I sat next to a bereaved couple from Manchester who travelled to London every week to visit Doris who, they said, gave them comfort and hope. Between takes they told me that one of their three young girls had been playing near an upstairs window and fell out, impaling herself on the railings below, and dying of horrific wounds. It must have been appalling and I could only imagine their sorrow. But above all I was angry at what Doris Stokes was doing. This couple were spending money and time they clearly could ill afford, leaving their other children at home, and being deluded into thinking they were talking to their dead child. This is no way for either them or their other children to come to terms with grief.
Doris Stokes died a few years later and the critics revealed how she had used all the same old shoddy tricks, even using accomplices to make her séances more impressive. Yet many people still remember her warmly as the best medium of her generation.
Among all the hundreds of mediums, psychics and Tarot and I-Ching readers I met, I think the vast majority were sincere, and honestly believed that they were doing more than cold reading or using their intuition.

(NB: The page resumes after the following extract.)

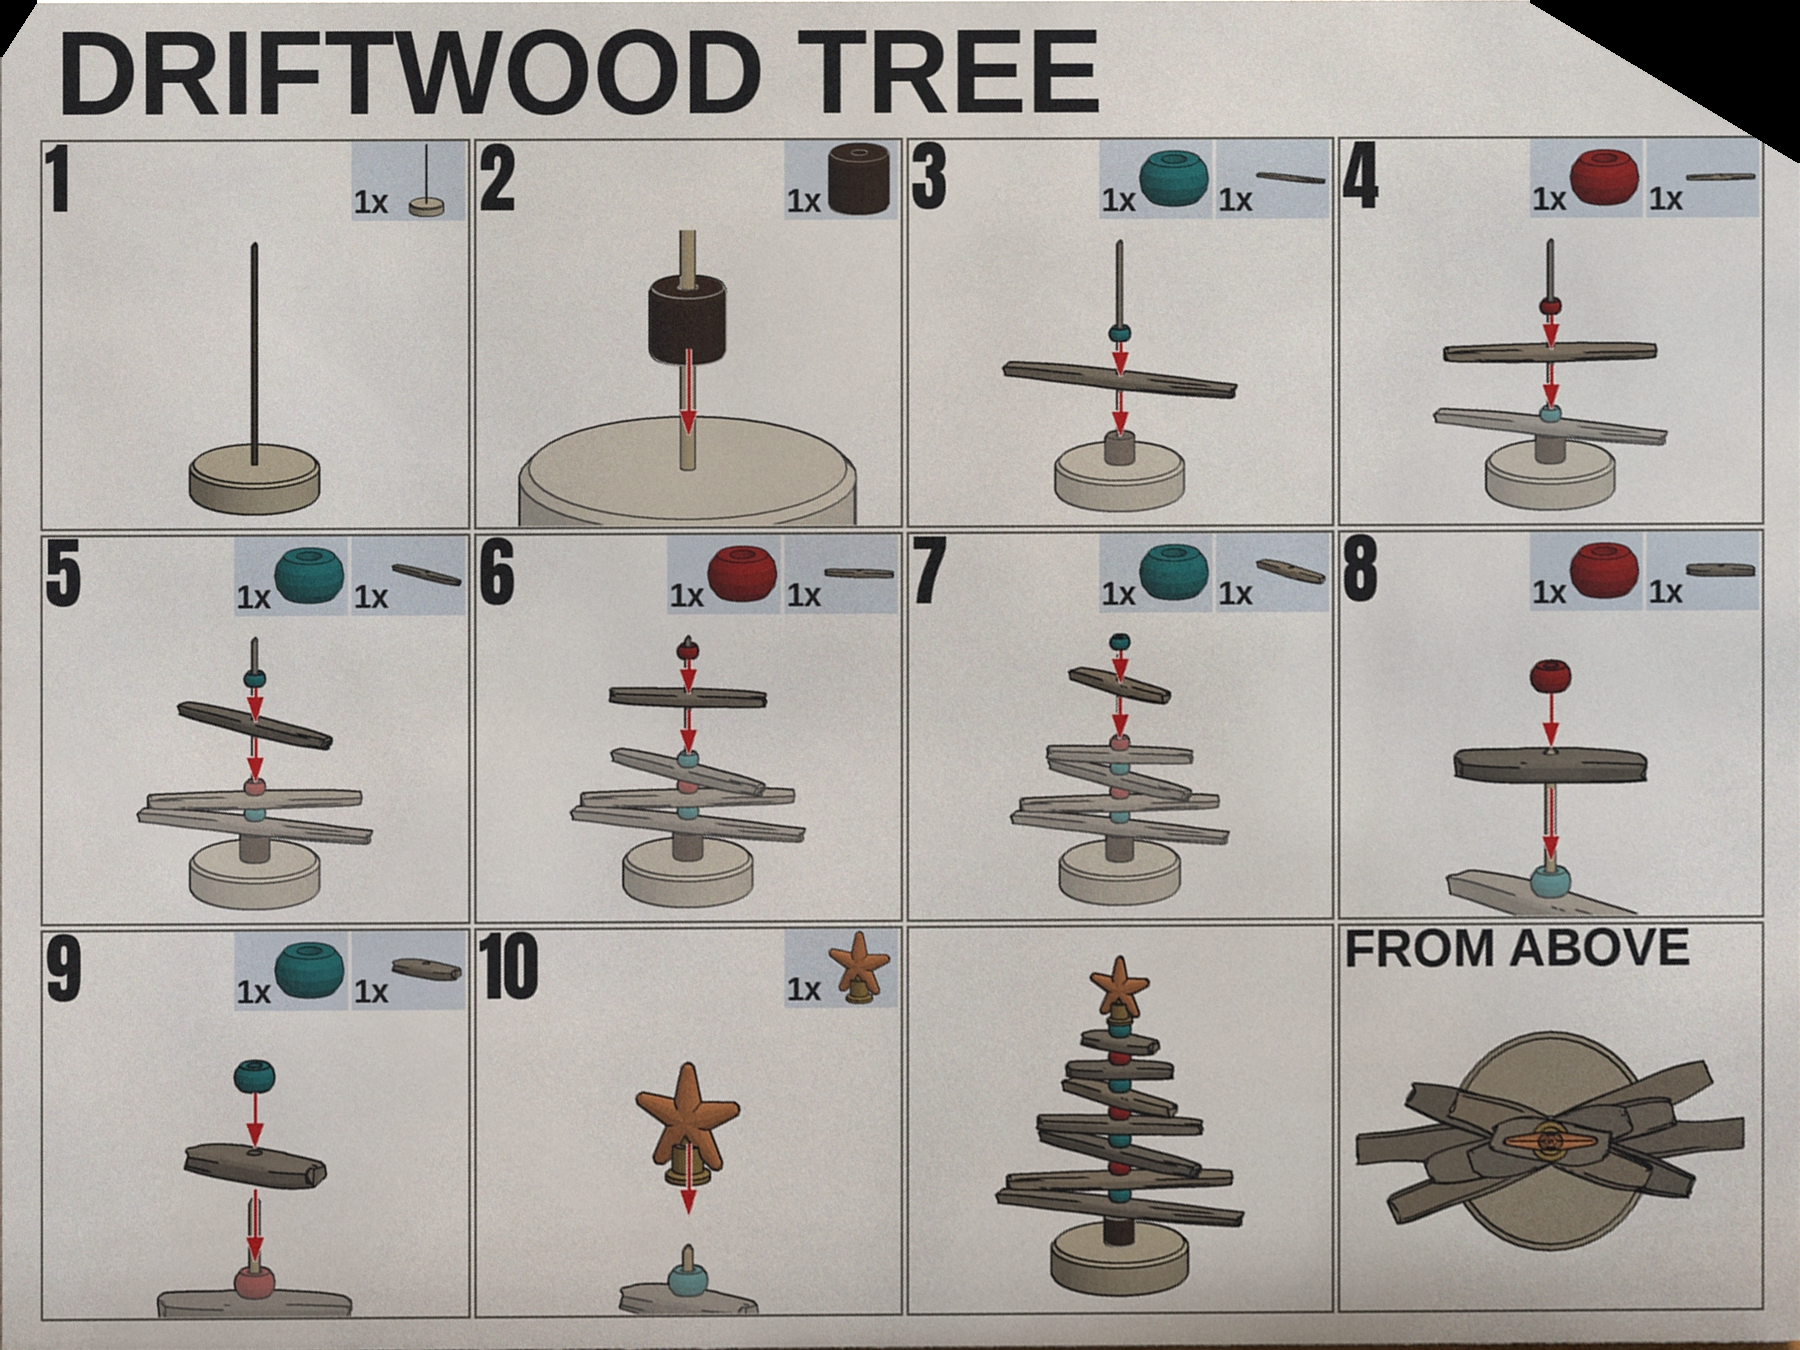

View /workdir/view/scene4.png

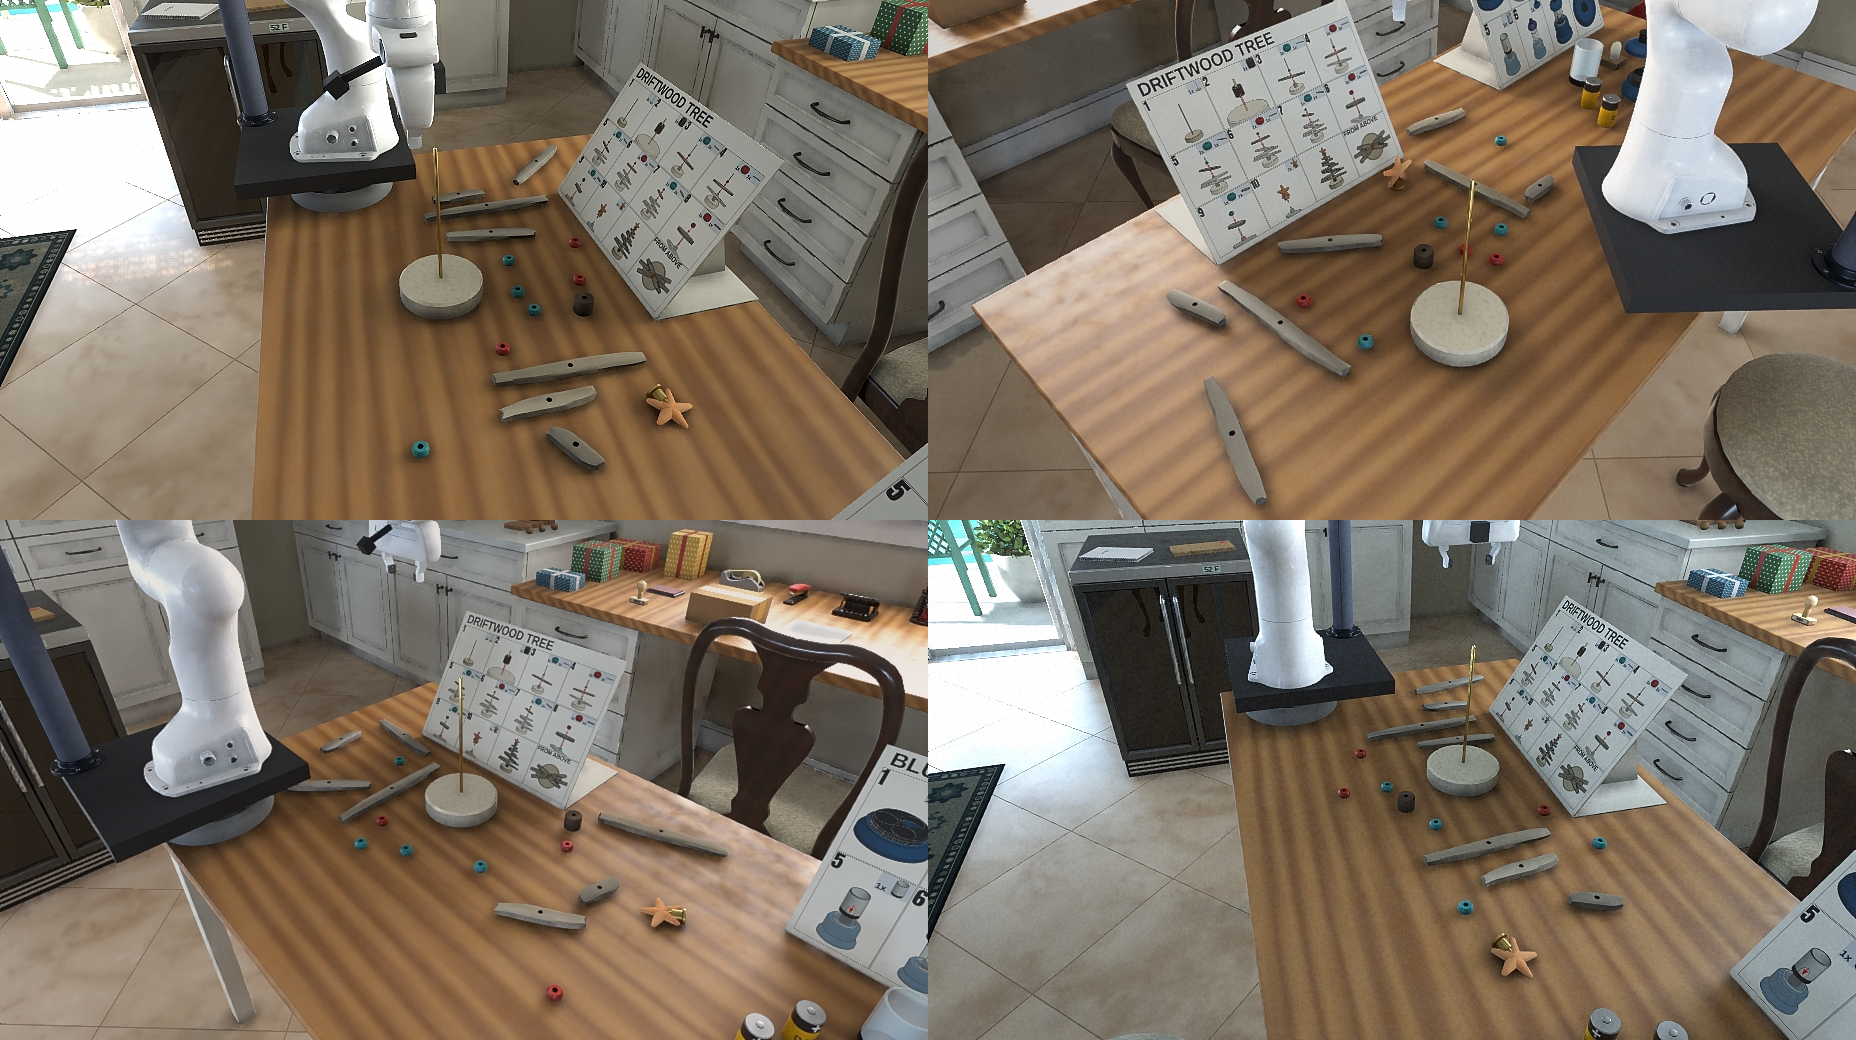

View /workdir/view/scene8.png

Nevertheless this does not change the fact that they are making false claims, defrauding people of vast sums of money and convincing people that it's all right to believe something just because you feel deeply that it's true.
I met people addicted to their favourite psychics - people who would not make decisions without consulting their astrologer, and people who were terrified because of false predictions some reader had given them. In a stressful and unpredictable world it's understandable that people turn to those who can offer them false guidance but I've seen too many horrible outcomes to think it's just a bit of harmless fun.
After all those years of research I try not to get involved any more. I find it too upsetting. It's amazing how unpopular you become by trying to tell the truth, and how little effect experiments and evidence have on the exploitative and money-making New Age world. So good luck, Richard! I hope you won't get too depressed by it all.